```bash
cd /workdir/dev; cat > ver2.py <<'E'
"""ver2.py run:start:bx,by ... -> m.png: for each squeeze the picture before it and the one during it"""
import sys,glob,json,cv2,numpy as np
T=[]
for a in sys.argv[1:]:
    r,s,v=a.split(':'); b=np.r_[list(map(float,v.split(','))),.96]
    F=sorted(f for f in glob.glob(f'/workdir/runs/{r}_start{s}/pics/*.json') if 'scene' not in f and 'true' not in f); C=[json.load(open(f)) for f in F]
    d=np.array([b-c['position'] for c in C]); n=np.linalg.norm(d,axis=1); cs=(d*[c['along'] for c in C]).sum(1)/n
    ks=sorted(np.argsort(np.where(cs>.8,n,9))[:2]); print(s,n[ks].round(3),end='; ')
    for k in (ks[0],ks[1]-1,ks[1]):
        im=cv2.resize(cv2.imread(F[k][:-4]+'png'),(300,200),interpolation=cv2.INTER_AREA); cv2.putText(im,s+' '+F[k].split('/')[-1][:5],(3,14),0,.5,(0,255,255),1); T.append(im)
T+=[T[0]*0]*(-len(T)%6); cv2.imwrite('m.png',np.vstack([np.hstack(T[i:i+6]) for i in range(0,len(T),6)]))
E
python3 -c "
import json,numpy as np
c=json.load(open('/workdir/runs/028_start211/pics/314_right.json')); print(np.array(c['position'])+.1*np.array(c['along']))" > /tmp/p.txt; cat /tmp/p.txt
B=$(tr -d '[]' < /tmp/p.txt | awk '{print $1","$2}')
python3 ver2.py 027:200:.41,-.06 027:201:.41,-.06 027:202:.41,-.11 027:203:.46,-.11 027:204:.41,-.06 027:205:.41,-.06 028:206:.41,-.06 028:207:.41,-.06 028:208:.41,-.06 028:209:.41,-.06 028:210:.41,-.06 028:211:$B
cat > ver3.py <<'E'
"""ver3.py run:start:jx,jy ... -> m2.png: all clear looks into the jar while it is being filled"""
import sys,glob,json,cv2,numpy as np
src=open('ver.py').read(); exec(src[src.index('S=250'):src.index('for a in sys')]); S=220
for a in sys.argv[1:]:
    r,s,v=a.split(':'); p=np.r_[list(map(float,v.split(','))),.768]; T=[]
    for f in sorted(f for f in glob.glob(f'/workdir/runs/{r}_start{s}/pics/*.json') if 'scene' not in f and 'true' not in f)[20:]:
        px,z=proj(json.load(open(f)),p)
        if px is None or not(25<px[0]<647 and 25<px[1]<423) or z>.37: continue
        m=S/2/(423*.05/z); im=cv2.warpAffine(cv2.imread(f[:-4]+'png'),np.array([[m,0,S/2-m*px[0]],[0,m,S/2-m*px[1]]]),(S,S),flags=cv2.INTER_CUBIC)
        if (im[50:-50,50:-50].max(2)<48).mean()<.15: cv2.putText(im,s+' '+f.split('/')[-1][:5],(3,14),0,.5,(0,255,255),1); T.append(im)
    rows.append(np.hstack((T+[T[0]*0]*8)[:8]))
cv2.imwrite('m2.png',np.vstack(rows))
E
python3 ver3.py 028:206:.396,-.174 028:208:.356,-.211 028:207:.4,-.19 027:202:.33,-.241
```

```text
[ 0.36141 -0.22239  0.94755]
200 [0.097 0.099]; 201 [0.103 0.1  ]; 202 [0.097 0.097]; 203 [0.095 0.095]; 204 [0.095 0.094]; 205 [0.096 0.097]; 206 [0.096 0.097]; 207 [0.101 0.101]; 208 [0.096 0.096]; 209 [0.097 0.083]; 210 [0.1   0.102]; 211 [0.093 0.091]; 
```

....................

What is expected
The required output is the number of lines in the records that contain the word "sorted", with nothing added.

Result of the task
3